Doch wissen sie auch, dass es in Deutschland Menschen gibt, die Flüchtlinge nicht willkommen heißen und sogar Steine werfen. "Ich habe keine Angst. Böse Menschen kenne ich doch aus Sri Lanka, aber hier gibt es wenigstens Gesetze und einen funktionierenden Staat." Theepan hofft, dass sich die Lage in seiner Heimat verbessert und er mit Familie zurückkehren kann. "Wann das sein wird, weiß ich nicht."

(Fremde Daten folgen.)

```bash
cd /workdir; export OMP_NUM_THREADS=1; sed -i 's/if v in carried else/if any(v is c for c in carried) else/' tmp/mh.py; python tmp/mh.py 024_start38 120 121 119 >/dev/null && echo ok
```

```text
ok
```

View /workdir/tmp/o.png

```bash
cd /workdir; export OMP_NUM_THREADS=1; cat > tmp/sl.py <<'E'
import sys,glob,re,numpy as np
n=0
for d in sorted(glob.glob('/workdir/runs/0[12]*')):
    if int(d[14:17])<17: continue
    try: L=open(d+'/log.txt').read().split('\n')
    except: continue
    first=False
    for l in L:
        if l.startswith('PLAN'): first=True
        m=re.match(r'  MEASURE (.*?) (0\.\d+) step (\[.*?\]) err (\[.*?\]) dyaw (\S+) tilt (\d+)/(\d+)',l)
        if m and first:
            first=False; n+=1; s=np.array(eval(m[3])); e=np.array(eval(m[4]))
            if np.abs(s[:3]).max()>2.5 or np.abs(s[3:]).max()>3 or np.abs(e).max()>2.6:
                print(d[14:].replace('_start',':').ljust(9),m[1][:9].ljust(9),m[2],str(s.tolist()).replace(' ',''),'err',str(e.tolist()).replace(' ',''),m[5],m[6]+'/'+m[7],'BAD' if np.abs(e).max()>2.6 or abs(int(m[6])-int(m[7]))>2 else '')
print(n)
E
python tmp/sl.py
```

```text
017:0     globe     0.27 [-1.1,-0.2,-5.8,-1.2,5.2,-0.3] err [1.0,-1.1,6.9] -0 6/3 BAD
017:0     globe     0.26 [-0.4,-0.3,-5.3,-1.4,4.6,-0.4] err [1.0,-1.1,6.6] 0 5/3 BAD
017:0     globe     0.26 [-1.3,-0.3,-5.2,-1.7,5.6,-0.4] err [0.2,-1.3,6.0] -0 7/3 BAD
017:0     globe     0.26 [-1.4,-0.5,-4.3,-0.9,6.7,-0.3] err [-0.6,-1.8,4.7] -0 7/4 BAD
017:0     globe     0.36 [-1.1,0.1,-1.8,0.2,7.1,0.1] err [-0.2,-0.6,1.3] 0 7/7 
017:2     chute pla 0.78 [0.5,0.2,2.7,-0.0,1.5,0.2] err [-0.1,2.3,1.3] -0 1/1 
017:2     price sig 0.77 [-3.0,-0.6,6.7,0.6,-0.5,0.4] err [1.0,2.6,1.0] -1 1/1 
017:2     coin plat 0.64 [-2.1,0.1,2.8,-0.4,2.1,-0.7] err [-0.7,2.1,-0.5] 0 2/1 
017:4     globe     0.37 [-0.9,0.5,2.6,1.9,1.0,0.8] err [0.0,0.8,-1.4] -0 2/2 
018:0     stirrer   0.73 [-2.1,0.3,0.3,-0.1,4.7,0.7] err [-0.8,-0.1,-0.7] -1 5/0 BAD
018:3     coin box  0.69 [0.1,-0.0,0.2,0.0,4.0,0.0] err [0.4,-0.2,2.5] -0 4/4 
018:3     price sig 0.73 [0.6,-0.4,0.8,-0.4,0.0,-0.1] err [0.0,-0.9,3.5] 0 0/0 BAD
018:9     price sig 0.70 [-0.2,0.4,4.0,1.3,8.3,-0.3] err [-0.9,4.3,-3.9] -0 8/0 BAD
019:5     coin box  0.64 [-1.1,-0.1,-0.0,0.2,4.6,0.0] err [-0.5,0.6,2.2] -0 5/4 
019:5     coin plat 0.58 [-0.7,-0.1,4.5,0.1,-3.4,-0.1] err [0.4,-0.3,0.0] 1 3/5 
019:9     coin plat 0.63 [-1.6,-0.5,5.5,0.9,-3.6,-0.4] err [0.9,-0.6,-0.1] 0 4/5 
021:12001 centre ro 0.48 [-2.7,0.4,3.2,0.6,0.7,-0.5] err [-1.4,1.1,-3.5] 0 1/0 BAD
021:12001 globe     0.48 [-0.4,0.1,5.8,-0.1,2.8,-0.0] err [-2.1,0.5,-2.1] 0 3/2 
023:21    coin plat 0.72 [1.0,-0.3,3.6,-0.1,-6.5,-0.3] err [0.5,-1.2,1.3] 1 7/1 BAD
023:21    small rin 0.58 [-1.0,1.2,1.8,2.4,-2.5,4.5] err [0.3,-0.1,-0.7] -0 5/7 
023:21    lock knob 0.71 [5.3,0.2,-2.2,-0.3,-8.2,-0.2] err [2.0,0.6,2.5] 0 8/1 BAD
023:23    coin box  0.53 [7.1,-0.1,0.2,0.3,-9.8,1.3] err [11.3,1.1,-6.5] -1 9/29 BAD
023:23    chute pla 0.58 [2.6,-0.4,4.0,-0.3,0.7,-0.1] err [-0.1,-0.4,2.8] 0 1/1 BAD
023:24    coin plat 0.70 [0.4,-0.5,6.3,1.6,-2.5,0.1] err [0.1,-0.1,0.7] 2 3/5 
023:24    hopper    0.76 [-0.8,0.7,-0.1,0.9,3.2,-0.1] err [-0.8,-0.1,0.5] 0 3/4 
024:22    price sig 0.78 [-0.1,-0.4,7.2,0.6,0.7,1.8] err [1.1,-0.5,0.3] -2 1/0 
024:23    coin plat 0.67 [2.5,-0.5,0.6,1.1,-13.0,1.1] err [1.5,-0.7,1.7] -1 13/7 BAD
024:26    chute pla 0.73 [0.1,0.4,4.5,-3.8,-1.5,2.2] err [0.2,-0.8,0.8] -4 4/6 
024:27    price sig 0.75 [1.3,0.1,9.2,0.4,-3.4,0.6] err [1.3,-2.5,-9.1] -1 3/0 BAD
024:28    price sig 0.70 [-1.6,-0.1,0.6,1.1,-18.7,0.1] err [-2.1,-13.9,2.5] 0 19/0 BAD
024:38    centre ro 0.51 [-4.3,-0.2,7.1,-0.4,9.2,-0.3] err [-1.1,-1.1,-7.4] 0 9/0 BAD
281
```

Bis zur Geburt ihres Kindes vor zwei Monaten besuchte das Ehepaar täglich einen Deutschkurs. Im Moment geht Theepan alleine, weil sich Gowry um die kleine Anika kümmert. Er möchte die fremde Sprache so schnell es geht lernen, um möglichst bald eine neue Arbeit zu finden. Die Untätigkeit in einem fremden Land sei für ihn kaum auszuhalten. "Irgendetwas studieren und dann mal sehen, welchen Beruf man ergreift? Das gibt es bei uns nicht", sagt Theepan. Regelmäßig musste er sich vor seinen Eltern rechtfertigen, die seine Leistungen kontrollierten. Vielleicht ist das der Grund für einen Satz, den Theepan im Gespräch wieder und wieder sagt: "Ich möchte für dieses Land keine Last sein." Seine Hoffnung ist, bei einem deutschen Unternehmen eine Arbeitsstelle zu finden. Wenn seine Kinder bereits schlafen und er den kreisenden Gedanken entfliehen versucht, setzt er sich an den Tisch und liest in den Deutsch-Lehrbüchern. "Ich weiß, Sprache ist der Schlüssel."